In a multivariate Cox proportional hazards model, BRAF mutation status, KPS, number of metastases, and cumulative intracranial tumor volume (CITV) independently contributed to survival prognostication for melanoma patients with SRS-treated BM ( < .05 for all variables). These variables were incorporated into a prognostic scale using the disease-specific graded prognostic assessment (ds-GPA) framework. This integrated melanoma ds-GPA scale was validated in 2 independent cohorts collated through a multi-institutional collaboration. In terms of order of prognostic importance, BRAF mutation status exerted the greatest influence on survival, while KPS, the number of metastases, and CITV exhibited comparable, lesser impacts.
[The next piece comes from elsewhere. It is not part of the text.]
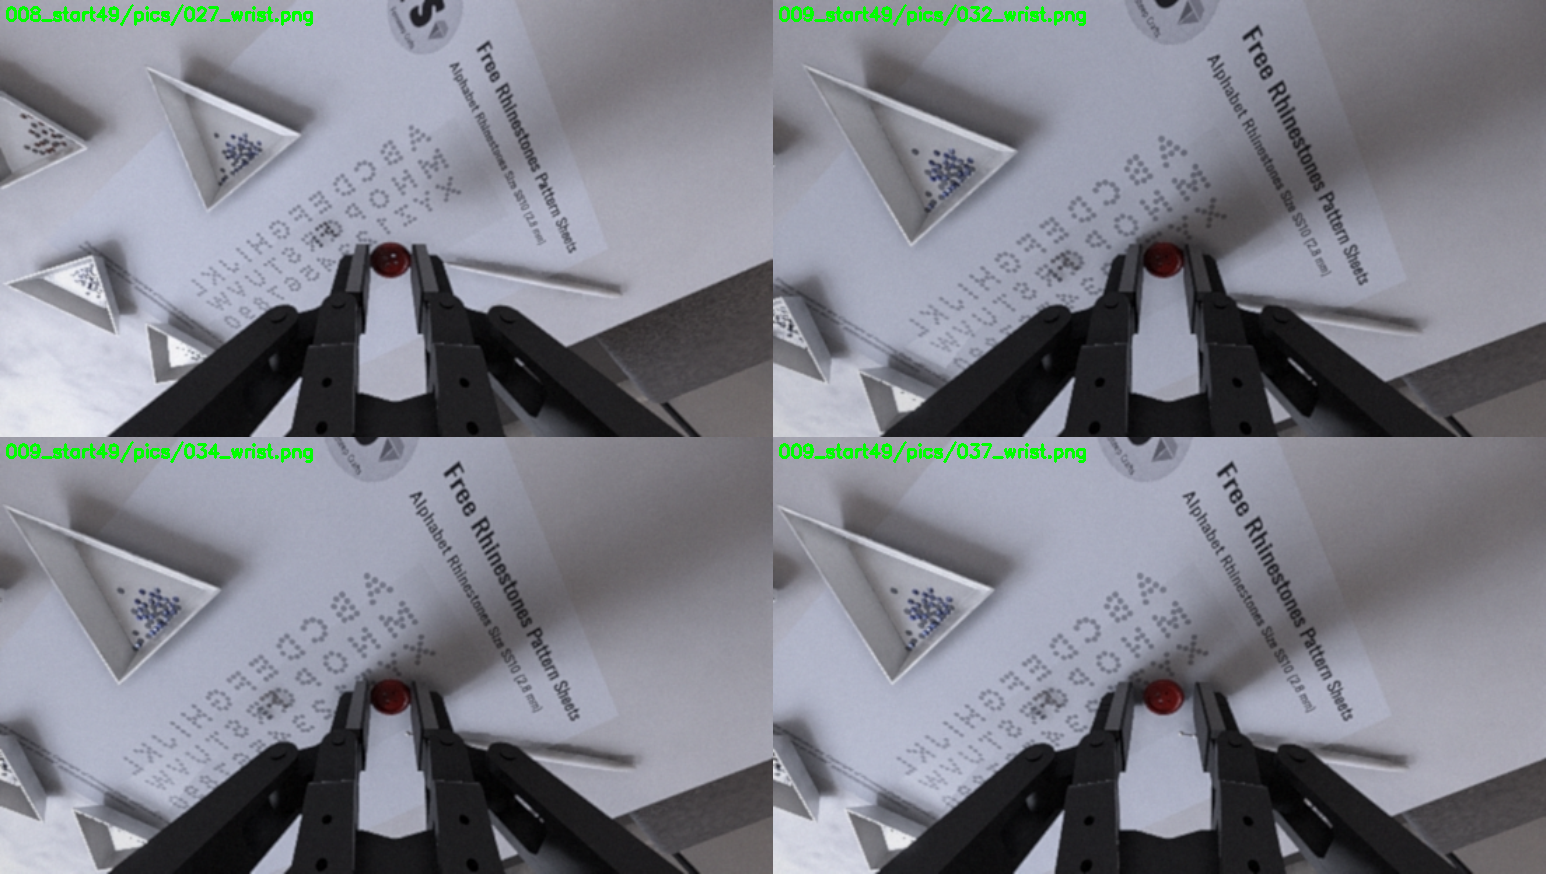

Optimal survival prognostication for SRS-treated patients with melanoma BM requires an integrated assessment of patient characteristics (KPS), tumor characteristics (CITV and number of metastases), and the mutational profile of the melanoma (BRAF mutation status).
立体定向放射外科(SRS)仍然是治疗黑色素瘤脑转移(BM)的主要治疗方法。虽然已经为接受SRS治疗BM的黑色素瘤患者制定了预后量表,但这些量表在分子靶向治疗背景下的相关性仍不明确。
通过多机构合作,我们整理了331例已知BRAF突变状态且接受SRS治疗的黑色素瘤BM患者的生存模式。我们建立了一个预后量表,并在174例患者的独立队列中进行了验证。本系列中所有BRAF突变患者均接受BRAF抑制剂治疗。使用净重新分类指数(NRI>0)和综合鉴别改善(IDI)指标评估预后效用。
在多变量Cox比例风险模型中,BRAF突变状态、KPS、转移灶数量和累积颅内肿瘤体积(CITV)独立影响接受SRS治疗的黑色素瘤BM患者的生存预后(所有变量P<0.05)。这些变量使用疾病特异性分级预后评估(ds-GPA)框架纳入预后量表。这种综合黑色素瘤ds-GPA量表在通过多机构合作整理的2个独立队列中得到了验证。就预后重要性顺序而言,BRAF突变状态对生存影响最大,而KPS、转移灶数量和CITV的影响相当但较小。
对于接受SRS治疗的黑色素瘤BM患者,最佳生存预后需要综合评估患者特征(KPS)、肿瘤特征(CITV和转移灶数量)以及黑色素瘤的突变谱(BRAF突变状态)。